Samedi 12 novembre

“C’est un peu une classe de freaks”, a dit leur professeur principal en rigolant au sujet des quatrièmes que nous avons cette année en commun.
Il y a quelques années, je crois que ce qualificatif m’aurait réjoui. Et c’est vrai qu’ils ne sont pas comme les autres. Ce sont eux qui m’ont proposé de faire du jeu de rôle, les seuls à se teindre les cheveux, à avoir des looks un peu extravagant. C’est dans cette classe qu’il y a celle qui écrit des lettres d’amour à Dostoïevski et celui qui joue merveilleusement du piano.
Mais si elle me rend immensément heureux, je m’applique à ne les voir ni plus ni moins freaks que les autres. Ne pas en faire de petites curiosités.

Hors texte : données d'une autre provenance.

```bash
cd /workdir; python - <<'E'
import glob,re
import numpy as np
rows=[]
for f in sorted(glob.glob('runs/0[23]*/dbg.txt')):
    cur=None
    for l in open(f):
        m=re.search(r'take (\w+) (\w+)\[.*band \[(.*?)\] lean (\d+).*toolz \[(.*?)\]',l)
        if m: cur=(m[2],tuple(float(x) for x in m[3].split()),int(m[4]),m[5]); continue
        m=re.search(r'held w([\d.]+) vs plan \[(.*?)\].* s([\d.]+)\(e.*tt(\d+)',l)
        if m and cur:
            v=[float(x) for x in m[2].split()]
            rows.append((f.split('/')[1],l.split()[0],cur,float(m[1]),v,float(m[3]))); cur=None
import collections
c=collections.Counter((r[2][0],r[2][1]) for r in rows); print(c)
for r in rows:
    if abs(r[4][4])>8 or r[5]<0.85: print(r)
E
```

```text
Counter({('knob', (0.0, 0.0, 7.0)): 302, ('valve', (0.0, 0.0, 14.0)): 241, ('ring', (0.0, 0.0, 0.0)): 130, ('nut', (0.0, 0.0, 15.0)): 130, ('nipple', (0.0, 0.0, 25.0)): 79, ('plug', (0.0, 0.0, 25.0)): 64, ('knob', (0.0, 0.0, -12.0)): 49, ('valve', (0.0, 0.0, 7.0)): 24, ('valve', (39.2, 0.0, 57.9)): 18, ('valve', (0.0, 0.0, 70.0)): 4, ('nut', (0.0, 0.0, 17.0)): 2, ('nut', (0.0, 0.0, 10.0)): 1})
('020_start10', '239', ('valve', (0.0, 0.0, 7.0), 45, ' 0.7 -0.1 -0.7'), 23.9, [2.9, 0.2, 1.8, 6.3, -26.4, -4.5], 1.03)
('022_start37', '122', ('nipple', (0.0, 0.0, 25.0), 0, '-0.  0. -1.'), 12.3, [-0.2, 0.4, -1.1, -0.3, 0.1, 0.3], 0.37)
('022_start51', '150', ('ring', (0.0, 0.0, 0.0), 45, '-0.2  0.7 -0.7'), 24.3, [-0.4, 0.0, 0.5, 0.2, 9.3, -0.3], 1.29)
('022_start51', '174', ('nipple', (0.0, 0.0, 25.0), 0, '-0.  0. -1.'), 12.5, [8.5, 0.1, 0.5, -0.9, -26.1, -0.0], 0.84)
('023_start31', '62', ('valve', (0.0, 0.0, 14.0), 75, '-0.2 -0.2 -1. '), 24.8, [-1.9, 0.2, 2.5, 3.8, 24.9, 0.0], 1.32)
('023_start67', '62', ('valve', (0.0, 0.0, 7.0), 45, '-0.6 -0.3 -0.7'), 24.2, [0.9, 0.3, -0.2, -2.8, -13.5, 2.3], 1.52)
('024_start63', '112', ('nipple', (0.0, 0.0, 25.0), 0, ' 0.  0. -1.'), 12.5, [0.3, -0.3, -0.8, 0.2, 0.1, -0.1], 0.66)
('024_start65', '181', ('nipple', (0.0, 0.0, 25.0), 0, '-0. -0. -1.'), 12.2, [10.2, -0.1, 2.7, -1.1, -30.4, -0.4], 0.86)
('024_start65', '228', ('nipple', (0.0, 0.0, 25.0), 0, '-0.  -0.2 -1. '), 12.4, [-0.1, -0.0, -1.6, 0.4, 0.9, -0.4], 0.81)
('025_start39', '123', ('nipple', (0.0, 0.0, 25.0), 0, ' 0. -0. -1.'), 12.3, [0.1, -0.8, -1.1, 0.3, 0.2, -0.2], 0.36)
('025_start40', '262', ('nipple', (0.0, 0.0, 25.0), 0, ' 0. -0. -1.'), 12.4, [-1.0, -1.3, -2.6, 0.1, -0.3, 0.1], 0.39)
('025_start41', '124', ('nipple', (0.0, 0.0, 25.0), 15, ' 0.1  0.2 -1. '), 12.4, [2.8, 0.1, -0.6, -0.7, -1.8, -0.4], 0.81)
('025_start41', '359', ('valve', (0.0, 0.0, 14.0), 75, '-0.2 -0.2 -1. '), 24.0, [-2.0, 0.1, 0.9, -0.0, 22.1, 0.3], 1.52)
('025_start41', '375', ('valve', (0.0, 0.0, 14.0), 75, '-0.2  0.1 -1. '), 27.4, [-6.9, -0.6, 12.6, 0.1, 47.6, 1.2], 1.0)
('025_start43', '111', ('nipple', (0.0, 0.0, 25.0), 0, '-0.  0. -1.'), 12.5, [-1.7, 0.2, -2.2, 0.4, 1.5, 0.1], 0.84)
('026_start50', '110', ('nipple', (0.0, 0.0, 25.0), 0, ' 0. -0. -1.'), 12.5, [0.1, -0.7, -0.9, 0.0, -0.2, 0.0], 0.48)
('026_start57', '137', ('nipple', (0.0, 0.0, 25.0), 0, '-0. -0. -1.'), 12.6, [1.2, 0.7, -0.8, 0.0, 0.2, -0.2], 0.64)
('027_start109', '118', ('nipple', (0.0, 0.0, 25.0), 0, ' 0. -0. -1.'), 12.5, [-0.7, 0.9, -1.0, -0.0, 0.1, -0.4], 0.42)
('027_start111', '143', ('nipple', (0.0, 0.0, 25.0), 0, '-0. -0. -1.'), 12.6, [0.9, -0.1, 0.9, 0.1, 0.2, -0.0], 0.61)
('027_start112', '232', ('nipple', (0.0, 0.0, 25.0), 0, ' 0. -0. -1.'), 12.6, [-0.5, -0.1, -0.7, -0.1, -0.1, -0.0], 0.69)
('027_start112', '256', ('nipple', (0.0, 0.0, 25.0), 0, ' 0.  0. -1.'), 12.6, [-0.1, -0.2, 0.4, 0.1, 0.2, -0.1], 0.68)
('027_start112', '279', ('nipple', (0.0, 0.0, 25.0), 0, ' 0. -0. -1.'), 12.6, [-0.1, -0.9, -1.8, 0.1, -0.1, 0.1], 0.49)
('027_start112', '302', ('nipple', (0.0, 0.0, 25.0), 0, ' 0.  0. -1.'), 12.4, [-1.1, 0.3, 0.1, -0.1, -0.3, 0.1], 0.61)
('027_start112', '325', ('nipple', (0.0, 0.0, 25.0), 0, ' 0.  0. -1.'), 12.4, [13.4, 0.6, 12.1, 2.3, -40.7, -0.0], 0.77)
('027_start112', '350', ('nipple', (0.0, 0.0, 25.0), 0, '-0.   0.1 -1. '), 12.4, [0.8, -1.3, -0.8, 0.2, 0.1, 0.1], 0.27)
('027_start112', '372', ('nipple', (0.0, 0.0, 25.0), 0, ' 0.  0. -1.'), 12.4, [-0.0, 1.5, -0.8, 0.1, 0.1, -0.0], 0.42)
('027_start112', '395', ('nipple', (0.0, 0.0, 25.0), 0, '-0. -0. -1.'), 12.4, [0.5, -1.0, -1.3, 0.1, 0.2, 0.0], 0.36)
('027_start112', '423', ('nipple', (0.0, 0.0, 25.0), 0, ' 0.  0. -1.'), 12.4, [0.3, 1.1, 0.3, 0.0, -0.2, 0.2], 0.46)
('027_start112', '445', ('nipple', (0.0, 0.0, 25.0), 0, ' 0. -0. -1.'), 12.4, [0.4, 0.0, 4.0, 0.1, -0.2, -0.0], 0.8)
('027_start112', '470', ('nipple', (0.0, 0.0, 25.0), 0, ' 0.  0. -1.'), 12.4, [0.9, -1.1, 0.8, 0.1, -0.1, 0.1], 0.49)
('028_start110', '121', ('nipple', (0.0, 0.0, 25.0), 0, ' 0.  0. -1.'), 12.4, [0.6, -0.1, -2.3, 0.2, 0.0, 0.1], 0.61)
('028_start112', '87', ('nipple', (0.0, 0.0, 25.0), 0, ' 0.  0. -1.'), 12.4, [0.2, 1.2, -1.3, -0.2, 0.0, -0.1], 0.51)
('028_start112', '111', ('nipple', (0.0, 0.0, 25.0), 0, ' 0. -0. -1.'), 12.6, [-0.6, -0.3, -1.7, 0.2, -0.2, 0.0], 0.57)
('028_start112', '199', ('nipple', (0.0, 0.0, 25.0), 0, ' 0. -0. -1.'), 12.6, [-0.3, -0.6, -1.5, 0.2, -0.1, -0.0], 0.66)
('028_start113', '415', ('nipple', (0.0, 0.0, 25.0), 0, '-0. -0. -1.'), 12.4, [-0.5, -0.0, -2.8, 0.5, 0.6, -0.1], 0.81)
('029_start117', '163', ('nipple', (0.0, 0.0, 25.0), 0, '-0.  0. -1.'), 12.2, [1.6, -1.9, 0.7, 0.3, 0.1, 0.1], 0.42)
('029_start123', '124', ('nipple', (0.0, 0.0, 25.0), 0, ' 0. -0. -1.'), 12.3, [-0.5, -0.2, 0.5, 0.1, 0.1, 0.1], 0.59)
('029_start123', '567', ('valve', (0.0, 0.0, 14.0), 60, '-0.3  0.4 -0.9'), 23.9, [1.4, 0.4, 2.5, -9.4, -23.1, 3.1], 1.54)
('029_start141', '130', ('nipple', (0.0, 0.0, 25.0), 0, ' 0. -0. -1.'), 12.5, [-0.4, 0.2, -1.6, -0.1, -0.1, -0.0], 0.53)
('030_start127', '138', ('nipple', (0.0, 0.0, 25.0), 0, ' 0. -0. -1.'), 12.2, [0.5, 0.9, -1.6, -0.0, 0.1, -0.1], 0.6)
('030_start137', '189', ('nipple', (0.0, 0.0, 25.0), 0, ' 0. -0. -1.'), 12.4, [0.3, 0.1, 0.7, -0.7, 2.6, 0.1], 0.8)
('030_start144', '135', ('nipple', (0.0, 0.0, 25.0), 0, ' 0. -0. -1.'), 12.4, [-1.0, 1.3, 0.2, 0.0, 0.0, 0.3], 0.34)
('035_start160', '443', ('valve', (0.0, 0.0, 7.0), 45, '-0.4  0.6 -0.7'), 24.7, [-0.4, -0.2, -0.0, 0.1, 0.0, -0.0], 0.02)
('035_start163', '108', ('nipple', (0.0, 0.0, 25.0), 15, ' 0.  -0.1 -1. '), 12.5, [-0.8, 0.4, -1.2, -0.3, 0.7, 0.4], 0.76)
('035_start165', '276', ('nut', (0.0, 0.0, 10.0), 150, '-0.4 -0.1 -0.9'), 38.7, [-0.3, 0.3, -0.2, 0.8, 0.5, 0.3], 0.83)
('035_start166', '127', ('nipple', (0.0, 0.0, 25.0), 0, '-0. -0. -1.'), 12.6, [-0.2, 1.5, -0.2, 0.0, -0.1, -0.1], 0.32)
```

Pas plus que les autres classes ne sont moins exotiques. Moins intéressantes. On se penche sur les mômes et on y trouve là aussi d’étranges nuances. Des dissonances qui forment une mélodie qu’on appelle une classe de collège.
C’est une partie, et non des moindres, de mon boulot d’enseignant. Une de ces parties que je galère à exprimer comme le montre ce laborieux billet : regarder les mômes, les regarder vraiment, dans ce qu’ils ont d’incohérent, d’unique, d’étrange.
Parce que s’il leur faut se mettre au diapason du collège, il n’y a pas à tortiller : il faut aussi que la mélodie de notre enseignement suive leur tempo.